Pariah
Page 23
Alan chugged the peaches, sputtering as he choked on the last couple of slices, a small, stinging upsurge of syrup leaking out his left nostril. His mother used to scold him for wolfing his food—another indication of his regression. Alan wiped the syrup off his nose and chin and then licked it off his hand, which he hadn’t washed off since he’d masturbated. Wonderful. Washed off. Bathed. There was a quaint custom gone dodo. Mona had at least scored cases of Purell, so Alan traipsed over and pumped a couple of squirts into his palm and cleaned up. He stroked some onto his wilted penis, too, which stung as the alcohol penetrated the sensitive skin. “There, all germ free,” he said, as if it mattered. “Cucumber Melon,” he mused aloud, looking at the label. “As if. Still, it smells nice.”
As Alan took a few whiffs from the bottle it hit him that the stench of the undead didn’t bother him any more, even when his sense of smell was rekindled by a pleasant odor. The renewed appreciation for scent made him hungrier, and he ate a can of peas. Then a can of baked beans, including the disgusting wad of pork. Staring at his work in progress, he sat down on his couch and noticed he’d only given Mona four toes on each foot, like some cartoon character.

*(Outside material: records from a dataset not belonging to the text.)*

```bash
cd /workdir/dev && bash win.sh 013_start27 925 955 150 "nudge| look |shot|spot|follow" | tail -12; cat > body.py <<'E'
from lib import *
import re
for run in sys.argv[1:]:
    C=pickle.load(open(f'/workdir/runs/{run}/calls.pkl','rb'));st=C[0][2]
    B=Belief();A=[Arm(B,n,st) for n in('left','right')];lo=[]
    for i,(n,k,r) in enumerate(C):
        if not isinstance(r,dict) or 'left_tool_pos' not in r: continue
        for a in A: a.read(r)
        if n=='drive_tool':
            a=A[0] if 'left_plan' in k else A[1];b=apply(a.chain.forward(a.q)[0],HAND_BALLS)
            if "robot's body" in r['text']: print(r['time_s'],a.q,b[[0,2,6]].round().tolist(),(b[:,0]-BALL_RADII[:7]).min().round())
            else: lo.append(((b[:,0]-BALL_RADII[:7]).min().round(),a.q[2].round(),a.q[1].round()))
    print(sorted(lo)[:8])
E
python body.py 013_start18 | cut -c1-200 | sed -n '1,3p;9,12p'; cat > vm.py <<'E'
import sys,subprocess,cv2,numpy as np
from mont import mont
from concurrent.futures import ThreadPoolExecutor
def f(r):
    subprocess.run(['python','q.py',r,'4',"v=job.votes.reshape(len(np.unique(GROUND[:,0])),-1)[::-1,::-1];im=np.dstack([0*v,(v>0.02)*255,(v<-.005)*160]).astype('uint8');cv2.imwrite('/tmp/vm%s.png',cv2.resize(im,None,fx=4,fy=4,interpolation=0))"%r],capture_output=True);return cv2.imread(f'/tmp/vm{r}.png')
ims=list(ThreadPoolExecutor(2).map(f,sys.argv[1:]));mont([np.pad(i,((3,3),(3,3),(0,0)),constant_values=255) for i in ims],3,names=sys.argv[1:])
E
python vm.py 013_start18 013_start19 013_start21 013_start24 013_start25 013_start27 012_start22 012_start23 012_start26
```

“That’s stupid,” he muttered as he slipped into dreamless slumber.
“We should get a generator,” Eddie said as he toyed with the fishing reel. “I mean, it’s not gonna be summer forever. Nobody took my car-boosting idea serious, but if Mona can drive, she should take a car, you know, find a Hummer and snag us some gennies. I could teach her how to siphon gas. Maybe seeing that would plant some thoughts in her head.” He grinned smuttily, arching his eyebrows in case Dave didn’t pick up the innuendo. Dave frowned. “Anyway,” Eddie continued, “It’d be sweet to get some power going. Maybe some AC, for a change.”
Dave nodded. “Yeah, that’d be cool. But you couldn’t keep the whole building chilled.”
“So we get everyone in one apartment and crank it. A sleepover.”
“A sleepover. Because I know how much you love hanging with the others in here,” Dave scowled. “But, yeah, I see where you’re coming from.”
“For real, right? The people in this dump, they got no vision. Okay, I admit it; I’m not so book smart, but I got life smarts. These pampered Upper East Side homos would just shrivel up an’ die if Mona hadn’t come along.”
“So would you and me,” Dave interjected.
“Yeah, but not without a fight. They’d of gone out like babies, all curled up in a fetal position. If I knew for sure my number was up I’d of gone downstairs, outside, and taken a few of those fuckers out, mano à mano. If Mona doesn’t drive, I could teach ’er. Maybe she could snag a laptop and one of them driving simulators.”
“No such thing.”
“For real? But they’ve got flight simulator games.”
“No cars, though.”
“That’s retarded. Five zillion driving games, but none that teach actual driving?”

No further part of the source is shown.